Summary: Our unnamed narrator opens with the cryptic salvo that “Life is a hideous thing.” And science threatens to loose hidden truths that will make it a thousand times uglier. If we knew what we really are, we might run mad and immolate ourselves like Arthur Jermyn, Baronet, whose very existence some deny.
The Jermyns were a reputable and comely family until the 18th century, when Sir Wade started exploring the Congo and telling wild tales about a lost jungle city, once the seat of a prehistoric white civilization but now overrun by apes (or worse, their hybrid offspring with the last white humans.) Wade took a “Portuguese” wife who lived unseen in Jermyn House. She accompanied Wade on his last African expedition and never returned.
Their son Philip succeeded to the title after Wade’s enforced retirement to a madhouse. Though small and “densely stupid,” he was strong and agile. After disgracing the family name by marrying his gamekeeper’s daughter, he compounded the sin by becoming a common sailor. One night, off the Congo coast, he disappeared.
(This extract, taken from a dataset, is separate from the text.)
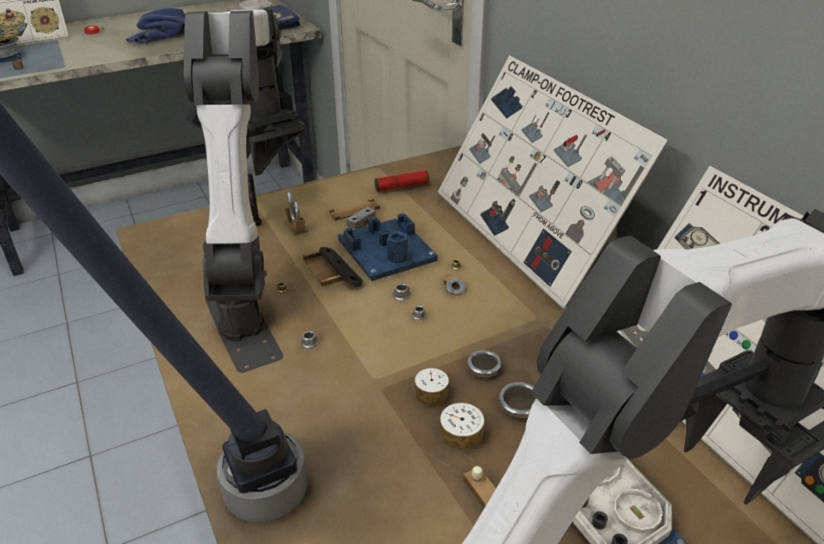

His son Robert returned the Jermyns to respectability. Handsome despite some proportional peculiarities, he took up Wade’s African studies. He married well, but two of his children were so deformed they were never seen in public. The third, Nevil, had his grandfather’s surliness and proclivity for low company. Nevil married a “vulgar” dancer and ran off, to return a widower with an infant son.
Yet it wasn’t these family troubles that unhinged Robert’s mind. He continued looking for a connection between Wade’s tales of the lost city and legends of the Onga tribes. In 1859, an explorer visited Robert with notes he thought the ethnologist would appreciate. Whatever they contained, Robert first strangled his visitor, then murdered all three of his children. Only Nevil’s intervention saved grandson Alfred. Two years later, confined like Wade, Robert died.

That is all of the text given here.